(1.) This appeal by the assessee is directed against the order passed by the Customs, Excise and Service Tax Appellate Tribunal (CESTAT), South Zonal Bench, Chennai, in Appeal No.E/00464/2010, dated 03.11.2017. This appeal has been filed raising the following substantial questions of law:
(2.) The respondent Department issued a show cause notice to the appellant assessee dated 09.08.2000 inter alia alleging that the assessee has contravened the provisions of Central Excise Rules inasmuch as they have manufactured and cleared the excisable goods with brand name 'Cansoft', which belongs to another manufacturer, without payment of excise duty and without following excise procedures. The facts of the case were furnished in the form to an annexure to the show cause notice. The assessee was directed to show cause as to why the proviso to Section 11A of the Central Excise Act, 1944 (hereinafter referred to as "the Act") should not be invoked in their case to demand duty; why duty of Rs. 14,30,991/- should not be demanded; why penalty should not be imposed under Section 11AC of the Act as well as under Rule 173Q of the Central Excise Rules, 1944 (hereinafter referred to as "Rules"); why interest should not be demanded under Section 11AB of the Act and why the seized goods should not be confiscated under Section 110 of the Customs Act made applicable to the Central Excise Act.

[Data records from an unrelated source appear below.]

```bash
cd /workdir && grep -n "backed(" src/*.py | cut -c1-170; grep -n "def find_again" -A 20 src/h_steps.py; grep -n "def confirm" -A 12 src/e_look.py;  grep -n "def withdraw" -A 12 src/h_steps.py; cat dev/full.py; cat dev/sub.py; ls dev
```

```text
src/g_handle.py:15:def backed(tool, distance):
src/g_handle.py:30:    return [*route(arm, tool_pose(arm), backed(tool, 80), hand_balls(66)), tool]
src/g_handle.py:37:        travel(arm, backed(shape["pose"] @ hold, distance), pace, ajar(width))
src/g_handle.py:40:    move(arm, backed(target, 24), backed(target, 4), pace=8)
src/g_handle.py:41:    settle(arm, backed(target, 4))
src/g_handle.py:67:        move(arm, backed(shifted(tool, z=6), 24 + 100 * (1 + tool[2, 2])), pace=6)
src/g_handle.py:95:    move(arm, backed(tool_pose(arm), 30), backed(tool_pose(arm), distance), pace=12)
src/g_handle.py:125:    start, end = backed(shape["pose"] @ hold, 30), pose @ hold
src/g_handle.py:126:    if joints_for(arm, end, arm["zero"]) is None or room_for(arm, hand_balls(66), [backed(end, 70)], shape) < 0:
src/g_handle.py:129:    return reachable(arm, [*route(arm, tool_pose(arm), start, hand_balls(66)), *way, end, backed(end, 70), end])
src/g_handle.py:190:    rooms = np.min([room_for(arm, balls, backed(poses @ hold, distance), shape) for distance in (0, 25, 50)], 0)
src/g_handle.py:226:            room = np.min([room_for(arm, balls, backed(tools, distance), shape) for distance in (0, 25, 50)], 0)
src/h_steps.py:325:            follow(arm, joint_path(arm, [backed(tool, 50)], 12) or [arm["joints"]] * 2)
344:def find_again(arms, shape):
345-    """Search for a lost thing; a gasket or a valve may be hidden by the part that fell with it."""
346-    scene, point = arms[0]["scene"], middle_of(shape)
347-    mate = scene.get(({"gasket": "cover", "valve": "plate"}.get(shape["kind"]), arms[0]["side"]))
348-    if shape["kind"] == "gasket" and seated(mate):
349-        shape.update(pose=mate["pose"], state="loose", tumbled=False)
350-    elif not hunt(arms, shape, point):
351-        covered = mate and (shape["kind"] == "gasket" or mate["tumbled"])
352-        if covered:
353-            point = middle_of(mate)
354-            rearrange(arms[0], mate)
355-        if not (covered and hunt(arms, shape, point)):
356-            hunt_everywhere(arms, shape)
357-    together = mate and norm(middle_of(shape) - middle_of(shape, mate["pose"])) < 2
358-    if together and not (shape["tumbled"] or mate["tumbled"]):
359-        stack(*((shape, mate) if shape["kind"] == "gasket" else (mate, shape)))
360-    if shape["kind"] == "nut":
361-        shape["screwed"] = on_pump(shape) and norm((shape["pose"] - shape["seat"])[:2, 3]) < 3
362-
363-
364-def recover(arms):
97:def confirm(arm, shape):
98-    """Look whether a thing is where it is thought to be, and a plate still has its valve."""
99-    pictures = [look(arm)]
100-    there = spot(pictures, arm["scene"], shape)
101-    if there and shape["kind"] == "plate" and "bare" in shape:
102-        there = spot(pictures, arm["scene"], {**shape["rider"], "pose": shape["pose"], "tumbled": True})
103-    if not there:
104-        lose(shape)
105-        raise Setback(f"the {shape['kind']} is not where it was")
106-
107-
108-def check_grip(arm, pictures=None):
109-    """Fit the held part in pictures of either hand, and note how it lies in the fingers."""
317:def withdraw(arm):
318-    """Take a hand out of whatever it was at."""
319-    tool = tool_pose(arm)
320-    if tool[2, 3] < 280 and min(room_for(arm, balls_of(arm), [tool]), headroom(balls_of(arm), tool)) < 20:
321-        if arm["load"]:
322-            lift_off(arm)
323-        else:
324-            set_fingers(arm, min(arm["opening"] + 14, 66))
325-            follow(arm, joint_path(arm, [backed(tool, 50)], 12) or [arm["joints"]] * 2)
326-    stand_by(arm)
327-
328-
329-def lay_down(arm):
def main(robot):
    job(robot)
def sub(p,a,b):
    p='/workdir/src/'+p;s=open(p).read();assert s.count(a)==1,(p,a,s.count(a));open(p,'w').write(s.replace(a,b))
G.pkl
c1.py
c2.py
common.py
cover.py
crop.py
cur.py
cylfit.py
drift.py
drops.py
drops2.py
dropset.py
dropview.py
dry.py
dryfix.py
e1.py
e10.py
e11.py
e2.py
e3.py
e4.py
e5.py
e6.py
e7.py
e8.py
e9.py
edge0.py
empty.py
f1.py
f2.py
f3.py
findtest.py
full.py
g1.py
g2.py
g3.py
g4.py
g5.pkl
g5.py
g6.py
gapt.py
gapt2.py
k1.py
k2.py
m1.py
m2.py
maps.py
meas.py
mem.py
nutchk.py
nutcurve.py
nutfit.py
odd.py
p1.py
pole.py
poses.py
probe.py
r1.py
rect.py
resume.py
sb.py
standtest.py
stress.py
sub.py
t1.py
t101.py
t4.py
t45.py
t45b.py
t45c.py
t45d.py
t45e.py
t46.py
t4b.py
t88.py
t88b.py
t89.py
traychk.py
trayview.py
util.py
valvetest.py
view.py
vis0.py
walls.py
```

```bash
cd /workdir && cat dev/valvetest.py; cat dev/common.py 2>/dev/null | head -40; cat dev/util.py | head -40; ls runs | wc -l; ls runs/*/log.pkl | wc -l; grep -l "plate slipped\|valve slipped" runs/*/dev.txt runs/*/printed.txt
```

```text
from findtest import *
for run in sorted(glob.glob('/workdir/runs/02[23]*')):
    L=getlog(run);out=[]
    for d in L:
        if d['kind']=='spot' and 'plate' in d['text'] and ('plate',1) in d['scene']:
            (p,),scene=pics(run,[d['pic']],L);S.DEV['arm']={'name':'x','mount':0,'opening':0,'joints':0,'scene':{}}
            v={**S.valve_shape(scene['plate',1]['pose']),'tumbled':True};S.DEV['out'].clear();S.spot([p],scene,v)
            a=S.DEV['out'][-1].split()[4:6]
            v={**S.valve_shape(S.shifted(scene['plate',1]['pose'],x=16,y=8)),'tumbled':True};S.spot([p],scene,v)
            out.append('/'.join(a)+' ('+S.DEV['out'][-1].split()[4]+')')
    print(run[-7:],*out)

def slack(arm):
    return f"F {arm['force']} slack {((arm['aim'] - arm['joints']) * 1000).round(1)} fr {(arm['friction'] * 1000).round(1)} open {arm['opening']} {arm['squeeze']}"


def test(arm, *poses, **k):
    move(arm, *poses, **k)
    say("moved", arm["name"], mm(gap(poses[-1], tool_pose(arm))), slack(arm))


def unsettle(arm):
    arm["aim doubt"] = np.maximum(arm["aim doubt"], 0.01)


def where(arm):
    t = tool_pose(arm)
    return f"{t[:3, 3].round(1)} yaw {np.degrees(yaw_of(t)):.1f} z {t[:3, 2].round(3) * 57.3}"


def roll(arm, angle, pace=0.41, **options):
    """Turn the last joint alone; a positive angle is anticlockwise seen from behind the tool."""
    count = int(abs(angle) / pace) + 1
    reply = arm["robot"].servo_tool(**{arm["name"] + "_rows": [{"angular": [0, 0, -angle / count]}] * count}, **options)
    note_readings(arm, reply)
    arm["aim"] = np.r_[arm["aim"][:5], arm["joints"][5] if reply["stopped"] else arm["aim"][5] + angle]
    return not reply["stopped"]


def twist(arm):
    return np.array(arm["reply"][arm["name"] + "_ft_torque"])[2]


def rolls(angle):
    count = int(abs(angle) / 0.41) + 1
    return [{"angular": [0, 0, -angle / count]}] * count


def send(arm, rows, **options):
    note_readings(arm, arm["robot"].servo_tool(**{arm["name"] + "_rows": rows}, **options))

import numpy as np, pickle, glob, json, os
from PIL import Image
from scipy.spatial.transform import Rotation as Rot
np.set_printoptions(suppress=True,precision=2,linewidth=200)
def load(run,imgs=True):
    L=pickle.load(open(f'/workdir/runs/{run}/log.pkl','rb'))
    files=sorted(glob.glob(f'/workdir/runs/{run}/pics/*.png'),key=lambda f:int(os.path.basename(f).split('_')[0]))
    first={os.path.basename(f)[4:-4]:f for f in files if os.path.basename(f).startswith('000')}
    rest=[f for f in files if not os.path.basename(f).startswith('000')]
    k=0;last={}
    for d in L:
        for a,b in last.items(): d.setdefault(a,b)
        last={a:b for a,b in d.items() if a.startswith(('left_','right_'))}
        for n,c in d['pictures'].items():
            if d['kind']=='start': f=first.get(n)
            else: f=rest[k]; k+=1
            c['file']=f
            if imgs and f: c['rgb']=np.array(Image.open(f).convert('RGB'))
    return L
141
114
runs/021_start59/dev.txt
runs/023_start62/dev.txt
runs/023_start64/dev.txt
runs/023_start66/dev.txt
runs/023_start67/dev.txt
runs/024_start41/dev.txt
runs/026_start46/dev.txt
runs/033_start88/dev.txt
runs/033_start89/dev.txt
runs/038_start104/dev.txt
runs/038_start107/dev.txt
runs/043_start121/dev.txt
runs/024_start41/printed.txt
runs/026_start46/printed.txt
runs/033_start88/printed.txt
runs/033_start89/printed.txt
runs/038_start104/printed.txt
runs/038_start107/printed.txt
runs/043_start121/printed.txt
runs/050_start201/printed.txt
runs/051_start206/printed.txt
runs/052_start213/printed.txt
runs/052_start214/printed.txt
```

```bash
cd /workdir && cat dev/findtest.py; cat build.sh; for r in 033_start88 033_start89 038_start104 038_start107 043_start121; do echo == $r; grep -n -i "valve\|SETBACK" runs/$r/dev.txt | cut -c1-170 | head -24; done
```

(3.) The assessee filed their reply dated 05.02001 stating that they had not manufactured the said goods namely, offline UPS with brand name of another person as alleged in the show cause notice and that there is no mention in the show cause notice that any other manufacturer has manufactured offline UPS with this indication Cansoft Tiny etc. and that if a brand name is registered for a particular product, another manufacturer can use it for another product that they had manufactured and supplied offline UPS with Cansoft Gold etc. to M/s. Cansoft Systems Private Limited with effect from 1996 and if anybody else use this brand name, they have to be considered as manufacturers of goods bearing the brand name of others. Thus, it was contended that burden of proof lies on the Department, which has not been discharged and therefore, the show cause notice is not sustainable in law. Further, it was stated that investigation has been done only on the ground that M/s. Cansoft Systems stated that they have engaged in trading activities only and therefore, onus is on the Department to establish the allegations in the show cause notice. After referring to certain decisions in support of their contentions, the assessee stated that the demand made in the show cause notice is barred by time, as they had not suppressed any information with intent to evade payment of duty, even if at all there has been any omission, it was without any malafide intention. Accordingly, the assessee prayed for dropping the proceedings initiated against them and also release the goods, which were seized.